The morning of the trial dawned dark and blustery. Wet gusting winds from the southeast almost certainly promised rain off the Atlantic by lunchtime. Rain Wolfe opened his eyes to a grey sky and a hint of a roll of distant thunder. It was a morning to curl up together and sleep in, but not this time. He snuggled closer to Dylan and tried not to tell himself he was maybe doing it while he still could. Dee's eyes flickered open at the touch and blinked lazily.
Sometimes Dylan's eyes were crystalline like green jewels, or cold like old glaciers. Now with the pale morning light slanting across the room they were liquid pools of absinthe, and needy. Rain knew what he needed. He knew all the complexities of his partner's moods, all the scars he'd accumulated and how to sooth them when they ached. He kissed Dee's cheek gently, kissed down to his chin and his throat, then slipped an arm across his broad cool back and moved over him. Dylan sighed, arched and shifted to make room for him.
Shower, breakfast and a taxi ride later they arrived at the Hero Corps HQ in Steel Canyon. Dylan wore tidy chinos with a dress shirt a jacket and borrowed tie that Rain had tied for him and that he kept tugging at. Rain wore his black working costume. He wanted the court to remember what they owed him.
Dylan's statements had already been read into evidence. This was going to be more a hearing then a trial.

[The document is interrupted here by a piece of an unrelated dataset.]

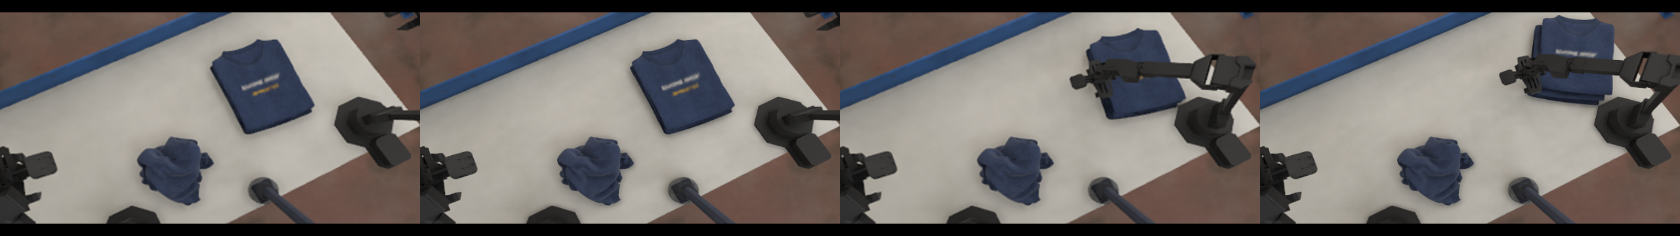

In the gallery Rain displaced a Longbow officer with a curt "bugger off" and took a spot behind the bench where Dee and his defense advisor were seated. All rose as the most of the Freedom Phalanx and a smattering of the Vindicators entered, Statesman setting a hieratic pace as they filed in. The Phalanx leader took the centre seat, snapped a paper file folder on the counter and fussily twitched the cover open.
Rain scanned the room quickly as they sat. No press thank goodness. Just dignitaries and functionaries in various uniforms or costumes. He did a quick double take. Yes, that was Proletarian in the back corner trying to look inconspicuous and too big to very effective at it. How did he find out?
"This committee's first witness." Statesman began "Is an undercover officer. As such his statement has been entered and reviewed in camera to preserve his anonymity. The committee is-" A slight pause. "Satisfied with his cooperation." Statesman's face telegraphed that whatever was in that deposition, it wasn't anything he'd been fishing for.
Flux, Rain thought. Had to be. His anonymity was a joke but the Phalanx probably didn't know that. He would have told them whatever his Outcast handlers maneuvered him into saying, which is to say not much.
The next witness was an systems engineer in the employ of the Ziggursky Penitentiary. Not trusting to his memory, Statesman read his questions from a series of printed notes.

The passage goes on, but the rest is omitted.